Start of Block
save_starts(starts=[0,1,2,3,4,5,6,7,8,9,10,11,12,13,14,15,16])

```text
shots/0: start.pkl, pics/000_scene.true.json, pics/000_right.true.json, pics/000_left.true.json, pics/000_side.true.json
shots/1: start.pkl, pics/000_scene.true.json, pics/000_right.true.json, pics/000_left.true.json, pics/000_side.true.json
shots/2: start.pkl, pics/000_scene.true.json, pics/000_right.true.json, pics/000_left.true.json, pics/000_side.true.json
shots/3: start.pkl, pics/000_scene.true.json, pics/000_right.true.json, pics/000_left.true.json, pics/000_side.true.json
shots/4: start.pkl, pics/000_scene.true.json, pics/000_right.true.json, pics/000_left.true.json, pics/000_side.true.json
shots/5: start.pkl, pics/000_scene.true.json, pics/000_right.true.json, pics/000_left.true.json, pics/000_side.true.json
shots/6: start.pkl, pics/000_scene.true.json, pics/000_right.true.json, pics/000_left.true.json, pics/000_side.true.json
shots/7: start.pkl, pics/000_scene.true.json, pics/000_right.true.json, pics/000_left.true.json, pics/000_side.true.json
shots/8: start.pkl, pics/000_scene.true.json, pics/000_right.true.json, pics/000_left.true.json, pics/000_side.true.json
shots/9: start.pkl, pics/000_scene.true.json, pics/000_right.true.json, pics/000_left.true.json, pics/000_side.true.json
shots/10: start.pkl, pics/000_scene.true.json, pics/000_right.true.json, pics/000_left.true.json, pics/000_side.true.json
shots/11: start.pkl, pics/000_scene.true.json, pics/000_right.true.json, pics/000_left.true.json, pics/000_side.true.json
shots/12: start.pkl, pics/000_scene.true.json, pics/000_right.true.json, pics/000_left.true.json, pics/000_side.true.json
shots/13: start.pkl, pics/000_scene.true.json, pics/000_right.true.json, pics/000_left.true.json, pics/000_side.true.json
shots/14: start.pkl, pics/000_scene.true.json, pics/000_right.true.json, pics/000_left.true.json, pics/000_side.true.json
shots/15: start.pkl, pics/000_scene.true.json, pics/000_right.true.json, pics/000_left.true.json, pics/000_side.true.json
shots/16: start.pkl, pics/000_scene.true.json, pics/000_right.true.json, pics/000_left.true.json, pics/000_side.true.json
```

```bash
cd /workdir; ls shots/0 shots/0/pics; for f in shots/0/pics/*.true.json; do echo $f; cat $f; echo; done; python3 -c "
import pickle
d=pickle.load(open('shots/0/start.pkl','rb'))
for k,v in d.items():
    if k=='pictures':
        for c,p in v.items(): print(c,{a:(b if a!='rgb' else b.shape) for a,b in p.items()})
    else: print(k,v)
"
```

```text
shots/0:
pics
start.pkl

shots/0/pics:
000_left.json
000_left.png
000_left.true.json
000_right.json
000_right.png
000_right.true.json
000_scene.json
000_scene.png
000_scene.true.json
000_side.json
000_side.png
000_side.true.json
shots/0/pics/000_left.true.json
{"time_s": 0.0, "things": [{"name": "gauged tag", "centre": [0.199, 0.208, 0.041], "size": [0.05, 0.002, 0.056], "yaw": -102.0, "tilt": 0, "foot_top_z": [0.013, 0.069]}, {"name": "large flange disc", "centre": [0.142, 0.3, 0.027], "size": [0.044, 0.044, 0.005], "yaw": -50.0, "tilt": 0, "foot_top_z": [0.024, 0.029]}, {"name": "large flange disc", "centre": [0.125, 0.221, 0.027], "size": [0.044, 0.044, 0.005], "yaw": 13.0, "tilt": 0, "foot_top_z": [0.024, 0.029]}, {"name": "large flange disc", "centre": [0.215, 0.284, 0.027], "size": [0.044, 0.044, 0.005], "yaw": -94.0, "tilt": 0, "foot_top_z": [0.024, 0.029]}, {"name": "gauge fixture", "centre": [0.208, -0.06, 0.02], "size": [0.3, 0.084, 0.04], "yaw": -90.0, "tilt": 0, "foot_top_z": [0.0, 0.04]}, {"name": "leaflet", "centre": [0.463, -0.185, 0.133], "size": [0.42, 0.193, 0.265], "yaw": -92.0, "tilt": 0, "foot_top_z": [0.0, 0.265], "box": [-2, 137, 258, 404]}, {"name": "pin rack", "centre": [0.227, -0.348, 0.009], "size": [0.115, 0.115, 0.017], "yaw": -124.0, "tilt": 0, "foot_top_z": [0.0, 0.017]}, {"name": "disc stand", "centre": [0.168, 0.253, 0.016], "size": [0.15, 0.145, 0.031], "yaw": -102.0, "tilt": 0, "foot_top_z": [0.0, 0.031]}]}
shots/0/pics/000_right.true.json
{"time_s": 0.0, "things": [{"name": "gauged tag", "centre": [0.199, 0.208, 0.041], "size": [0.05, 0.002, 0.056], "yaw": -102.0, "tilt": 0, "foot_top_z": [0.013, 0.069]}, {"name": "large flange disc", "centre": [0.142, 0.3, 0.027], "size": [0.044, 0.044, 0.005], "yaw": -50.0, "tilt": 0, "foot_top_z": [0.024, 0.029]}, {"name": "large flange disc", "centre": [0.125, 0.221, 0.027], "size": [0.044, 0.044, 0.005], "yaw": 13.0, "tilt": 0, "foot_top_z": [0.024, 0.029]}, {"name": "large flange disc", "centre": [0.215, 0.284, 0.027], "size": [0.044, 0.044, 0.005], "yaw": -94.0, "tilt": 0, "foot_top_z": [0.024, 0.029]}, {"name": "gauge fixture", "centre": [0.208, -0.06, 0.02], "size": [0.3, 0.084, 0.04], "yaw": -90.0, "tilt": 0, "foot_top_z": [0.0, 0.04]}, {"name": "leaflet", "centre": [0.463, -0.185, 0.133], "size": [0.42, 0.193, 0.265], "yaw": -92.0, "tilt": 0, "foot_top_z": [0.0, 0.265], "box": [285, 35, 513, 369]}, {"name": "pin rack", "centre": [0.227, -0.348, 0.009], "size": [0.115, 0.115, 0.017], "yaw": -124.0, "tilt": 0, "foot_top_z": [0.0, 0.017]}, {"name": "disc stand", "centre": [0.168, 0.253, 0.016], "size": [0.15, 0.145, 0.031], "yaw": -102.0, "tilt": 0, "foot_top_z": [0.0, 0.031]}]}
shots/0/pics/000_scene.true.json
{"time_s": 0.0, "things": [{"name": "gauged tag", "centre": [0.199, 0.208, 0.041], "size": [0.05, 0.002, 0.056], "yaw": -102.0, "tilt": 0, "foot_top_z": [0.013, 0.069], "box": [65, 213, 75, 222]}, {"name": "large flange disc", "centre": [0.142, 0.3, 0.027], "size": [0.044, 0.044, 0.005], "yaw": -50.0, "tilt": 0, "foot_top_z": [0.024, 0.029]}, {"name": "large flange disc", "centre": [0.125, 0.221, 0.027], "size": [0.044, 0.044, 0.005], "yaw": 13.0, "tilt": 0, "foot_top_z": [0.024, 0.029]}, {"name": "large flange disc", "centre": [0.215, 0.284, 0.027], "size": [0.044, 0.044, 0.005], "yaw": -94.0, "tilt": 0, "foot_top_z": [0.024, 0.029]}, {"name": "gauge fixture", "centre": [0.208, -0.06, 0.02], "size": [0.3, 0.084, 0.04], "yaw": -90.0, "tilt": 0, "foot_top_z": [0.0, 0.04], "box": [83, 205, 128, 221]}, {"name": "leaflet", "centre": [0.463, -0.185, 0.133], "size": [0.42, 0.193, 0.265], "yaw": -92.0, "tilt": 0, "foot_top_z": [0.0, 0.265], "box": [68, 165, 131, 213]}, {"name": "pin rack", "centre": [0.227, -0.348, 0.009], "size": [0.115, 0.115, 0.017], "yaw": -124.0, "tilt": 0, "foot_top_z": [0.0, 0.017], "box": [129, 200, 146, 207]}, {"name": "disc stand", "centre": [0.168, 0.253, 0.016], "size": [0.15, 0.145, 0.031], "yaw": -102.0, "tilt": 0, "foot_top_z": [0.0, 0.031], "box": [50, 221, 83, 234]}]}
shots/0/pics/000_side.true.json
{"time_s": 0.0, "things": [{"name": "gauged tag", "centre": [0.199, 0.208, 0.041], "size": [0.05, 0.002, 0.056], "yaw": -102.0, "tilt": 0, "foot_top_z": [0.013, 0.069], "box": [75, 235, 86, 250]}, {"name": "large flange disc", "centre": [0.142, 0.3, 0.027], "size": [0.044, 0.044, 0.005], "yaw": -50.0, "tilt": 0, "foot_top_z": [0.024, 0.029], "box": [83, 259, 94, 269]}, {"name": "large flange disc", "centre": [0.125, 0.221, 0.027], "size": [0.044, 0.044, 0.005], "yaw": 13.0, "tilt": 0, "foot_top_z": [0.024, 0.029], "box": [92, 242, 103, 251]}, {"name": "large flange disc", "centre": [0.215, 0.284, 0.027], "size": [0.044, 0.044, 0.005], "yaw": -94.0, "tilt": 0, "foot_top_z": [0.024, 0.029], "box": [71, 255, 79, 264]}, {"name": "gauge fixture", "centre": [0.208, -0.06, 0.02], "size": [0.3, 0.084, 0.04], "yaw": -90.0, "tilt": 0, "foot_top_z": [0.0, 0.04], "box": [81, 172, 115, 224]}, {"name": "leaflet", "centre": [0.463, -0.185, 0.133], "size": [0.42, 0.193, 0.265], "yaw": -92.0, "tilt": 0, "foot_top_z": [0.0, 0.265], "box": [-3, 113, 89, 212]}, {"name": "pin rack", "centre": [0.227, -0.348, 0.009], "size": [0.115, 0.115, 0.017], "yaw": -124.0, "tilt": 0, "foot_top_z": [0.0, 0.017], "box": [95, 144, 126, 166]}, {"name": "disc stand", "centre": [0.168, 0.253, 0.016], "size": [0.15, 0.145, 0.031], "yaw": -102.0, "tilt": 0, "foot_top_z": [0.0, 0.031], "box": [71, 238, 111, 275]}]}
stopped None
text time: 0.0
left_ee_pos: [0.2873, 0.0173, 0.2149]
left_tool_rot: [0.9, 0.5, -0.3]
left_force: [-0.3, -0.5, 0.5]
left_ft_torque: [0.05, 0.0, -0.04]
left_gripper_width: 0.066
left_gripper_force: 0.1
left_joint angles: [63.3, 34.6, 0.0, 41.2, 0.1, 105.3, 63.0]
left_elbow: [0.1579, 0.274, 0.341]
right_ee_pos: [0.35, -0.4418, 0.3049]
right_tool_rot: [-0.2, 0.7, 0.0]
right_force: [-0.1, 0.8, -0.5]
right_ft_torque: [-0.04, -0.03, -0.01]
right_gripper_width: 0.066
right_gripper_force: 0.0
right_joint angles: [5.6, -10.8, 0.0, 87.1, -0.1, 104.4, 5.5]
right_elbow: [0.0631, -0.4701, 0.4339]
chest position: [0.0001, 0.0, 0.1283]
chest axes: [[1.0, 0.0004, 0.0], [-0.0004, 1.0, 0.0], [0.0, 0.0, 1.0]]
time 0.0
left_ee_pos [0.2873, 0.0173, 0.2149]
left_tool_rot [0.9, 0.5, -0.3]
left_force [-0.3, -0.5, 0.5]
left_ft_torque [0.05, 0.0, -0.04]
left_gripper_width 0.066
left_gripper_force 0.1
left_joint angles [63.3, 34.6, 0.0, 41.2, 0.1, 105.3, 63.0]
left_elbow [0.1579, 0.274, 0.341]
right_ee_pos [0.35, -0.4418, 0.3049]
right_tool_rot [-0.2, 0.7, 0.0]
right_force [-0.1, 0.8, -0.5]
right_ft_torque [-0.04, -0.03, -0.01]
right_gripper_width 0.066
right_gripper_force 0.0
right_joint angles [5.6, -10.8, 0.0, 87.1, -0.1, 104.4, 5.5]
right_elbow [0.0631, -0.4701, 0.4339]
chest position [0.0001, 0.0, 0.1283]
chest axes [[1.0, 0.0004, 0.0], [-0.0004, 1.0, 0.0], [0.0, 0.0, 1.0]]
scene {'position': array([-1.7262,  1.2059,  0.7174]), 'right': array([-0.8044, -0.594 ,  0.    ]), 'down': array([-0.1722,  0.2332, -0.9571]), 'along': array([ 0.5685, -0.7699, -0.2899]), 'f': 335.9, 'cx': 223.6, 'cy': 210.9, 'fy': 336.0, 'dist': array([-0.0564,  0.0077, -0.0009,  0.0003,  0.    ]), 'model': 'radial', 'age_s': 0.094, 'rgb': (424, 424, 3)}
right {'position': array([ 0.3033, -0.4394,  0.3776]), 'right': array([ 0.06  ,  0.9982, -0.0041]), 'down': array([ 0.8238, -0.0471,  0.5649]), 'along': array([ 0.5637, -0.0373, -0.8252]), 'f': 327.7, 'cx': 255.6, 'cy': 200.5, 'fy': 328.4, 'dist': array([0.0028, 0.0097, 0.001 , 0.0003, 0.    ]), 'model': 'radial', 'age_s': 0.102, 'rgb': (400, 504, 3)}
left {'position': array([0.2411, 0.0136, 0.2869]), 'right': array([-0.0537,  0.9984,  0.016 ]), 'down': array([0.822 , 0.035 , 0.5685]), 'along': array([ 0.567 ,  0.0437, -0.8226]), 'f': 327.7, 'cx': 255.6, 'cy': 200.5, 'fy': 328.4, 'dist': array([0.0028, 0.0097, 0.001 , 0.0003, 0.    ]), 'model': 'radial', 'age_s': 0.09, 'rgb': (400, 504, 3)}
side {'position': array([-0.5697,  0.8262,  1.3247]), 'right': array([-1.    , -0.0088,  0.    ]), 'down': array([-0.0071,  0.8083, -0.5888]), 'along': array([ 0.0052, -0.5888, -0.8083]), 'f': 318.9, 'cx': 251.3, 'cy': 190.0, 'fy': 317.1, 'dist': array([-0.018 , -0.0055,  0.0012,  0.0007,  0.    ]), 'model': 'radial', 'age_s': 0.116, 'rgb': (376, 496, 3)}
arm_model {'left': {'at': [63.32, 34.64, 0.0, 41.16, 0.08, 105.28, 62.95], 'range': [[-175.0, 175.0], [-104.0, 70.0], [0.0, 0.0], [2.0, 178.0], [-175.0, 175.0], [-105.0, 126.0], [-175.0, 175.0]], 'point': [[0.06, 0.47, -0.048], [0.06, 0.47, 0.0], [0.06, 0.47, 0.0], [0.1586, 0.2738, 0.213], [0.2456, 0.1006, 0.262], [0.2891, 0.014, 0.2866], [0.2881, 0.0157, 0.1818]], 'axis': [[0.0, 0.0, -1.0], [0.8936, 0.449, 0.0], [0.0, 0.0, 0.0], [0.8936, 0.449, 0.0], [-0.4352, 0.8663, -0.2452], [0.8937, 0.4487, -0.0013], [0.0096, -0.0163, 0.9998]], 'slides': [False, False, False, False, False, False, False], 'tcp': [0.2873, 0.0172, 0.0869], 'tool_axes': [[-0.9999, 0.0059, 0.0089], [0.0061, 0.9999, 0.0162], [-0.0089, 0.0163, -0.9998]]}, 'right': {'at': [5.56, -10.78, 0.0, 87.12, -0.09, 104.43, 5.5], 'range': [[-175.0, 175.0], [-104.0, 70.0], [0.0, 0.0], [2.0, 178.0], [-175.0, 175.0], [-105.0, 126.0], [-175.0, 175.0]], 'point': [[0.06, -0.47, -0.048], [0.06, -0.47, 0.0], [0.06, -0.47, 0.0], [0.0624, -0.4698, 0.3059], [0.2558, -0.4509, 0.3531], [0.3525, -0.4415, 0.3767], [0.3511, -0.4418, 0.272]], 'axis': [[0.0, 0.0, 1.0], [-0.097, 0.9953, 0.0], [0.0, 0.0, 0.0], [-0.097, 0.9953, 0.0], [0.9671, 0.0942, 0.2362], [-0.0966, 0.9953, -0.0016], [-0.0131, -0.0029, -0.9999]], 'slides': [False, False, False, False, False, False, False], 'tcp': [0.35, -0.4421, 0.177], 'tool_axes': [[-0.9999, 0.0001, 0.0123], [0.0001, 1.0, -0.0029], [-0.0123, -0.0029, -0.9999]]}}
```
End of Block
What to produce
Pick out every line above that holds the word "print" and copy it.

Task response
        for c,p in v.items(): print(c,{a:(b if a!='rgb' else b.shape) for a,b in p.items()})
    else: print(k,v)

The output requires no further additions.